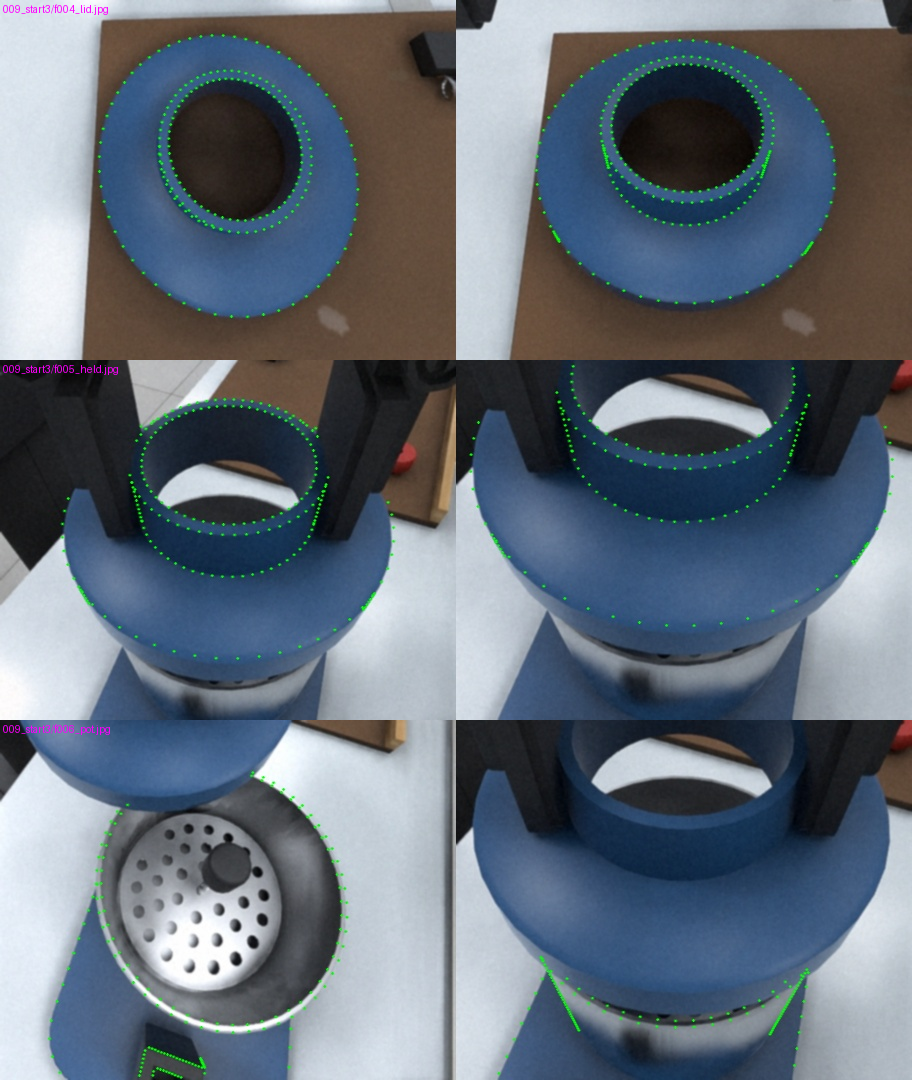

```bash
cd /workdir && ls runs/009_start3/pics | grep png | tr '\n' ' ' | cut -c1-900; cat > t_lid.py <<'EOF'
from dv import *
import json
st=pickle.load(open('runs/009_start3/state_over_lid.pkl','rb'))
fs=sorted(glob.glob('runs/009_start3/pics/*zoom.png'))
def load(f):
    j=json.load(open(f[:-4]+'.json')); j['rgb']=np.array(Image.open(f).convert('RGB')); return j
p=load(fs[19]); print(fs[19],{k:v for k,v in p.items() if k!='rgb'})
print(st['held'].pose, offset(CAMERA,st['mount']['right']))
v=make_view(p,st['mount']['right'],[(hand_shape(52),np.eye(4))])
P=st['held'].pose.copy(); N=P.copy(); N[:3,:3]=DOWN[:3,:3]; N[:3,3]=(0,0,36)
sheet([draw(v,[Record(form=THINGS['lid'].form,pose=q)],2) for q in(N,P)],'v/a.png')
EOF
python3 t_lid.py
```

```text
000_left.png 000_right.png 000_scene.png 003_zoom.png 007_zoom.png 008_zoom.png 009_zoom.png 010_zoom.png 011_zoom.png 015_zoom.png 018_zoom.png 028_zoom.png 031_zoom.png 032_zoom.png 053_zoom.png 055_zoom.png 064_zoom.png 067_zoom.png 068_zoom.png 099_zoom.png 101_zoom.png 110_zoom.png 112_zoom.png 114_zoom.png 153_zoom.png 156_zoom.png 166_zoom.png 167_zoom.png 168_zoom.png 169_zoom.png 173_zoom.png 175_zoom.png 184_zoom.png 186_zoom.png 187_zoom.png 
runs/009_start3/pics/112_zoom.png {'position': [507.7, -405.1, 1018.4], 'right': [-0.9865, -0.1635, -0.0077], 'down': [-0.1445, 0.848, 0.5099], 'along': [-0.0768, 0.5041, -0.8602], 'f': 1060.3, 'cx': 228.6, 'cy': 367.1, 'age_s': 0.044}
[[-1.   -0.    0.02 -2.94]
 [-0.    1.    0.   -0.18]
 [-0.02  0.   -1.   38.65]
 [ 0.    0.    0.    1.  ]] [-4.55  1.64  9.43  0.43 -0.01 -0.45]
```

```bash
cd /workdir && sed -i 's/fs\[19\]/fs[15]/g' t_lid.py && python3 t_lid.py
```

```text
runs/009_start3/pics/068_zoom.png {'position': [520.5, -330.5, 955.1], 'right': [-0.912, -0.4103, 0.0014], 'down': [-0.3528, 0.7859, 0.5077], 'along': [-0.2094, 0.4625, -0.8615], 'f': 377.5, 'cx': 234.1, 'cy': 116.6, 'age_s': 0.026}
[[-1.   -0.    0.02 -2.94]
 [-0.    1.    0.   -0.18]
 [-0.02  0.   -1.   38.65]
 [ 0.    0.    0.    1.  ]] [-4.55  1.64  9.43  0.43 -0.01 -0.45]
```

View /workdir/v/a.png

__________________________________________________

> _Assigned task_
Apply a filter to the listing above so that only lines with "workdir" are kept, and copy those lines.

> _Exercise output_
cd /workdir && ls runs/009_start3/pics | grep png | tr '\n' ' ' | cut -c1-900; cat > t_lid.py <<'EOF'
cd /workdir && sed -i 's/fs\[19\]/fs[15]/g' t_lid.py && python3 t_lid.py
View /workdir/v/a.png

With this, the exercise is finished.